Question

The greatest positive integral value of x for which $200 - x\left( {10 + x} \right)$ is positive is
A. $11$
B. $10$
C. $9$
D. None

Answer 1

Hint: In this question we have to put all the options in place of $x$ one by one and then we have to find with which option we are getting a positive value if we are selecting the greatest value of $x$ from the given options.

Complete step by step answer:
In the above option, we have $200 - x\left( {10 + x} \right)$.Now, we will put all the options in place of x one by one and then we have to find with which option we are getting a positive value if we are selecting the greatest value of x from the given options. In option (A) we have
$x = 11$
On putting the above value in given equation, we get
$ \Rightarrow 200 - 11\left( {10 + 11} \right)$
$ \Rightarrow 200 - 11\left( {21} \right)$
$ \Rightarrow 200 - 231$
$ \Rightarrow - 31$
Here we are getting a negative value but we need a positive value.Therefore, option (A) is incorrect.

In option (B)
We have
$x = 10$
On putting the above value in given equation, we get
$ \Rightarrow 200 - 10\left( {10 + 10} \right)$
$ \Rightarrow 200 - 10\left( {20} \right)$
$ \Rightarrow 200 - 200$
$ \Rightarrow 0$
Here we are getting zero as a value but we need a positive value.Therefore, option (B) is incorrect.

In option (C)
We have
$x = 9$
On putting the above value in given equation, we get
$ \Rightarrow 200 - 9\left( {10 + 9} \right)$
$ \Rightarrow 200 - 9\left( {19} \right)$
$ \Rightarrow 200 - 171$
$ \Rightarrow 29$
Here we are getting a positive value and it is the greatest positive value.

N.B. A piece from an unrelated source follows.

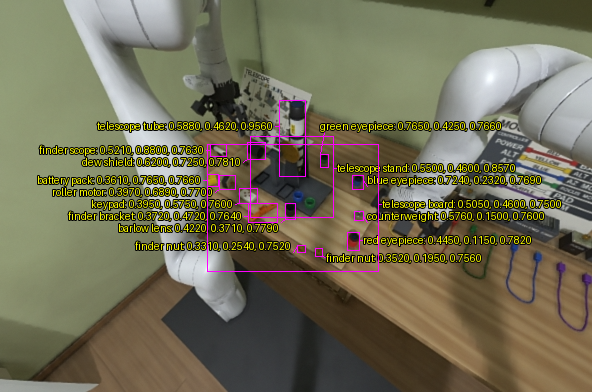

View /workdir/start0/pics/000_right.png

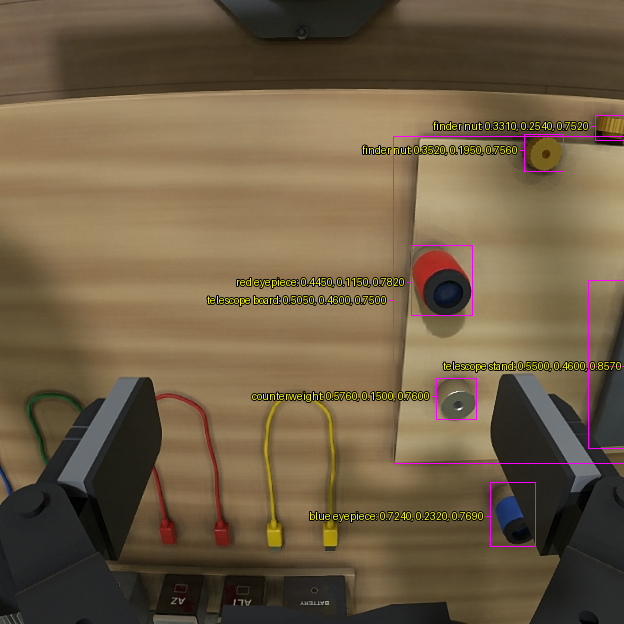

Therefore, option (C) is correct.

Note:We can also do this question by converting the given equation in a quadratic equation and then we will factorize the quadratic equation by middle term splitting and then we will put all the options one by one to get to the correct option. For example: we can write is as $200 - 10x - {x^2}$.
Now, we can split it as $200 - 20x + 10x - {x^2}$.
Now, if we take out common as
$20\left( {10 - x} \right) + x\left( {10 - x} \right)$
$ \Rightarrow \left( {20 + x} \right)\left( {10 - x} \right)$
So, we can easily see that we will get positive value only when the value of x would be less than $10$ and therefore from the options we can easily see that $9$ is the only value that satisfies the given condition.